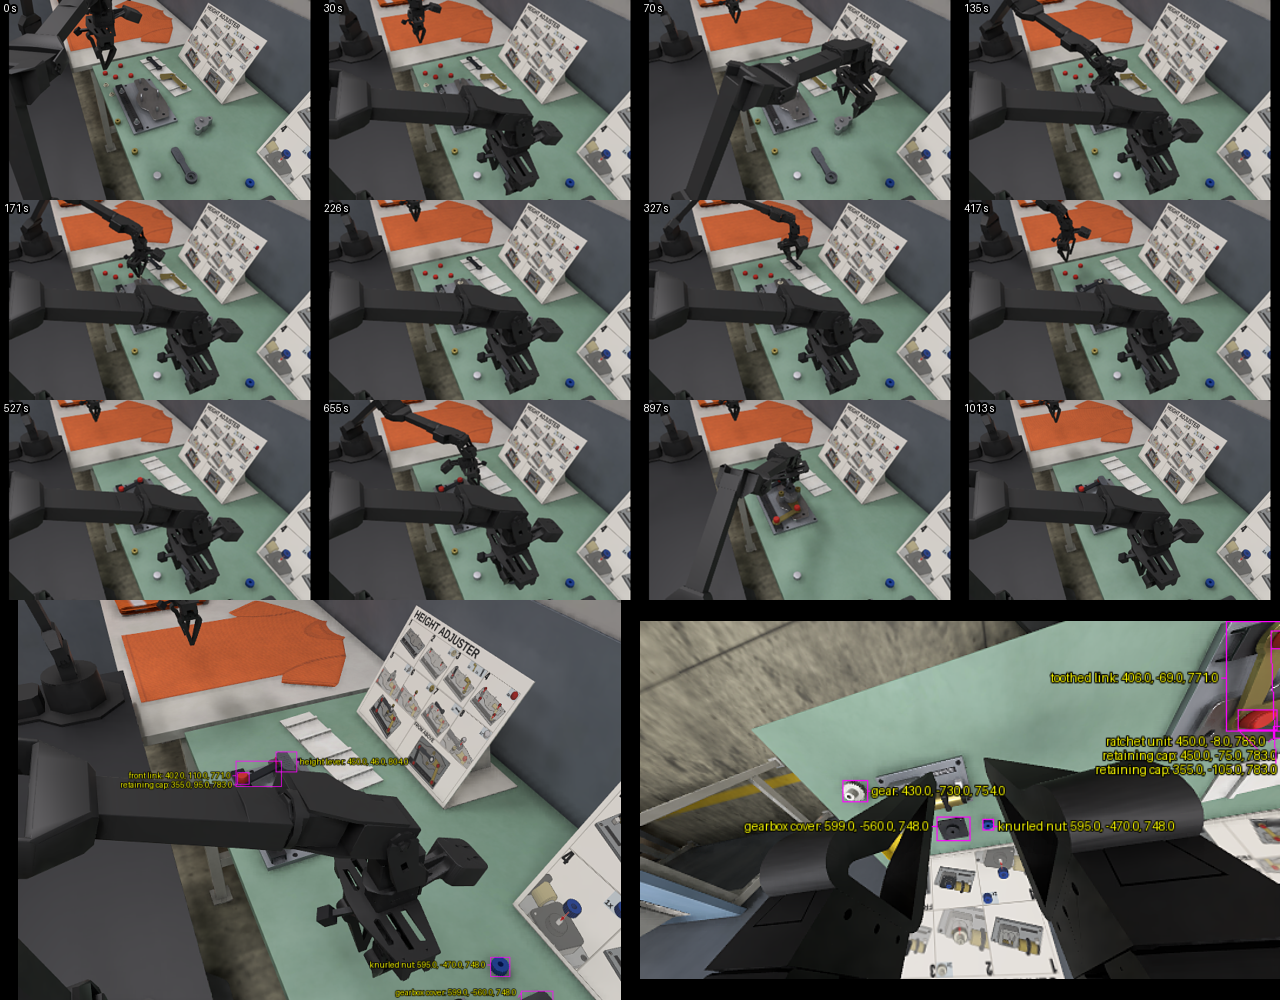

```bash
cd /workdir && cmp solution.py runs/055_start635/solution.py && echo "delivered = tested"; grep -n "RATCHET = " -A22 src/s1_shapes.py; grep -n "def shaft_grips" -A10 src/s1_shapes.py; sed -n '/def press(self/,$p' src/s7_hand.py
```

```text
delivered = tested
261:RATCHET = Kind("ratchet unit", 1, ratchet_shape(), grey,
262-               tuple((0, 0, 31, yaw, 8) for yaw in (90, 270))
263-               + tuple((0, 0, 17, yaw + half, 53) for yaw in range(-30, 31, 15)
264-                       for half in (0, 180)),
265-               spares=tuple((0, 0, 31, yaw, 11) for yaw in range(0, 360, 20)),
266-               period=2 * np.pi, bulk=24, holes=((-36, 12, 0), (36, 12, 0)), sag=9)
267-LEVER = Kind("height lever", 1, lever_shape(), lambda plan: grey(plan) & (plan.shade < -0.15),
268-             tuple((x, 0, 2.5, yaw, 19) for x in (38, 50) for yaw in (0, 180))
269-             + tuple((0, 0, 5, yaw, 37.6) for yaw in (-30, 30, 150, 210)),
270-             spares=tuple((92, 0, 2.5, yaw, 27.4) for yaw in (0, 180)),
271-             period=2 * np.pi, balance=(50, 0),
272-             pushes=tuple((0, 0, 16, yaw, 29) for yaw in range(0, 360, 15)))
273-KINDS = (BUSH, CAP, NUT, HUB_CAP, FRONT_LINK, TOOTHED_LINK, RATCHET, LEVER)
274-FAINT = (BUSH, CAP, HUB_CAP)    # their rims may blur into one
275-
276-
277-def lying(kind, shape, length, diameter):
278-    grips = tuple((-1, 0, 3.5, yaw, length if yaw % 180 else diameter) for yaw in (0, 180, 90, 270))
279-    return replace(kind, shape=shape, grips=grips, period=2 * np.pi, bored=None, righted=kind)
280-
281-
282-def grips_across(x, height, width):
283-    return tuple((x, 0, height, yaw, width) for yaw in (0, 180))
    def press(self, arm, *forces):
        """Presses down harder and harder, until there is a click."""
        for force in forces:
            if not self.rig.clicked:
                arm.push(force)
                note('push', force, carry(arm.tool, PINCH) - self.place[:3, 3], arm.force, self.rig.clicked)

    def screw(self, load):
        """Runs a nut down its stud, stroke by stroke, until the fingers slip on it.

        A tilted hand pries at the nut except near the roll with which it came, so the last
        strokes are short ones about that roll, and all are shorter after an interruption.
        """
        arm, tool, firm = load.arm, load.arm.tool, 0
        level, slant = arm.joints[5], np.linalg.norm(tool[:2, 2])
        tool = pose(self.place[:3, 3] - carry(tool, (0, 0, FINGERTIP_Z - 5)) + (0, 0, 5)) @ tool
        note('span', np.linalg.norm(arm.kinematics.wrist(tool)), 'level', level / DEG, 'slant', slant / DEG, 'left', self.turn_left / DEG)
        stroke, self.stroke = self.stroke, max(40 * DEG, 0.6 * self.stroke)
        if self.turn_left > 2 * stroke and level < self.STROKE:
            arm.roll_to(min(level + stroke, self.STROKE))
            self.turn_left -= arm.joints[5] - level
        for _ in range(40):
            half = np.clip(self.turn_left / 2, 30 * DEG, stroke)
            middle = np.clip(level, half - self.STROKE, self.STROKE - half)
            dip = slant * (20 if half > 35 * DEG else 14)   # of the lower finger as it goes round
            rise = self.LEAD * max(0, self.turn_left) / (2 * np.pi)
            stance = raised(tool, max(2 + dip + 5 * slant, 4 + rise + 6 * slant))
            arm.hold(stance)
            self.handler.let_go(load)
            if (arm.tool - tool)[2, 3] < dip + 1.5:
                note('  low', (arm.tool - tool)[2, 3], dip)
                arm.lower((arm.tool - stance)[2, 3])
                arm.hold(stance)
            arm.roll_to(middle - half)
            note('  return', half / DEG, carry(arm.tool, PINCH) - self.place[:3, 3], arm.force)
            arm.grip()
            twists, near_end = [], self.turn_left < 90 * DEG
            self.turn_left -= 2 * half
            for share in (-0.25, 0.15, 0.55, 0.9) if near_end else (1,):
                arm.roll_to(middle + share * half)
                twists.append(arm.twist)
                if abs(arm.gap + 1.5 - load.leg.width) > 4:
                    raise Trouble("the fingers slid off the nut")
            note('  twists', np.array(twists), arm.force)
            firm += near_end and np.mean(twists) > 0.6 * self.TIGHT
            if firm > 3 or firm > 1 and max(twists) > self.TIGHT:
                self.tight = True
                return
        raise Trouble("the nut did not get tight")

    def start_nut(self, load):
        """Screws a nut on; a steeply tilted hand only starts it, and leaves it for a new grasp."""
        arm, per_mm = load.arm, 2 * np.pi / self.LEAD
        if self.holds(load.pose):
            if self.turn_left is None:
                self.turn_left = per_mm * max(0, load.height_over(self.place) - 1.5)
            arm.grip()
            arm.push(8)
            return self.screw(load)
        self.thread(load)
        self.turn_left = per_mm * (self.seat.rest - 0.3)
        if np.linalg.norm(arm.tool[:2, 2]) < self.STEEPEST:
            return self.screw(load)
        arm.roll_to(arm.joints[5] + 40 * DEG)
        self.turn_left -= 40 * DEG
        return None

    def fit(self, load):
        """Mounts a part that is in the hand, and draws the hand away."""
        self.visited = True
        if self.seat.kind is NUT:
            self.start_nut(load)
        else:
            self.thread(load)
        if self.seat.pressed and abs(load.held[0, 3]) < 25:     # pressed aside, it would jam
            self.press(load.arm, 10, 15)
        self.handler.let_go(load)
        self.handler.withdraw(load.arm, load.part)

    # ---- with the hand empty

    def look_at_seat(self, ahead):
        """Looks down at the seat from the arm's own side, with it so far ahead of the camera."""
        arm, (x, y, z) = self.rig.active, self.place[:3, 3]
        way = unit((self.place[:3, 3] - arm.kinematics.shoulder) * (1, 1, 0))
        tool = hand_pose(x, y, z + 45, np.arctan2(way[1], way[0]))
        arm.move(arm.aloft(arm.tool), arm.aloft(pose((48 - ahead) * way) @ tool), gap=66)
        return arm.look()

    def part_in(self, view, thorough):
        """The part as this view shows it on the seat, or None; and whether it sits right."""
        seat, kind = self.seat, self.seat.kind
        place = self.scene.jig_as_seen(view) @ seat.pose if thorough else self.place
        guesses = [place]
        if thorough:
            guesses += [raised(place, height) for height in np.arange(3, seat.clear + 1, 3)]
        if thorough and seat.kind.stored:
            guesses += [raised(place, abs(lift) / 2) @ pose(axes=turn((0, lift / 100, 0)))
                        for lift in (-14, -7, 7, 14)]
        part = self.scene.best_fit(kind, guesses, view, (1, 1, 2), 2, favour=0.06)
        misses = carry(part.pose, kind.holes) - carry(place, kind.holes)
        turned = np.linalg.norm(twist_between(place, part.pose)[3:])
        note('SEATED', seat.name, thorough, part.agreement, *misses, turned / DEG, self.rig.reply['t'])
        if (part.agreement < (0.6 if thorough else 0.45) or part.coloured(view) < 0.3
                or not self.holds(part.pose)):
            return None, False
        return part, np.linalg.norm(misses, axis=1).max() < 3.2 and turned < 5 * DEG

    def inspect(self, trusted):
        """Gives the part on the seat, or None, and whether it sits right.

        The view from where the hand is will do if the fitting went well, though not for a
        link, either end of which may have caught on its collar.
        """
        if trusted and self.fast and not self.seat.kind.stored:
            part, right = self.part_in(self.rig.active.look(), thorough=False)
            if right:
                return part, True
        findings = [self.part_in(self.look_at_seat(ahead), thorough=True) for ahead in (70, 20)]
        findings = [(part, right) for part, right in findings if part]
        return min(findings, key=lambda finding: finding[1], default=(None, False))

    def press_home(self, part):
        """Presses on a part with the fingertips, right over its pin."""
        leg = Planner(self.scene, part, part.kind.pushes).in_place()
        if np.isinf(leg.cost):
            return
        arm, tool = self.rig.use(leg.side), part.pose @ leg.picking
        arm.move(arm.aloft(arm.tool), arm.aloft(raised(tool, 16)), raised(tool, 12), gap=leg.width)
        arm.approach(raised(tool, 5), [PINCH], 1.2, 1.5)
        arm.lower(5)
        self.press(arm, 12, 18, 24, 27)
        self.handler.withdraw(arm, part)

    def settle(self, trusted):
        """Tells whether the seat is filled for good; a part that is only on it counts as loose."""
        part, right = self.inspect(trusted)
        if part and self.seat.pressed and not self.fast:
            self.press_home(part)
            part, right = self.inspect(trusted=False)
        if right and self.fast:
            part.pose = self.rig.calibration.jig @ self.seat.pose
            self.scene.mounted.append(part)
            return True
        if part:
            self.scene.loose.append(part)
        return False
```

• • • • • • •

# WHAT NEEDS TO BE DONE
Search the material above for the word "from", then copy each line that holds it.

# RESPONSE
        """Looks down at the seat from the arm's own side, with it so far ahead of the camera."""
        The view from where the hand is will do if the fitting went well, though not for a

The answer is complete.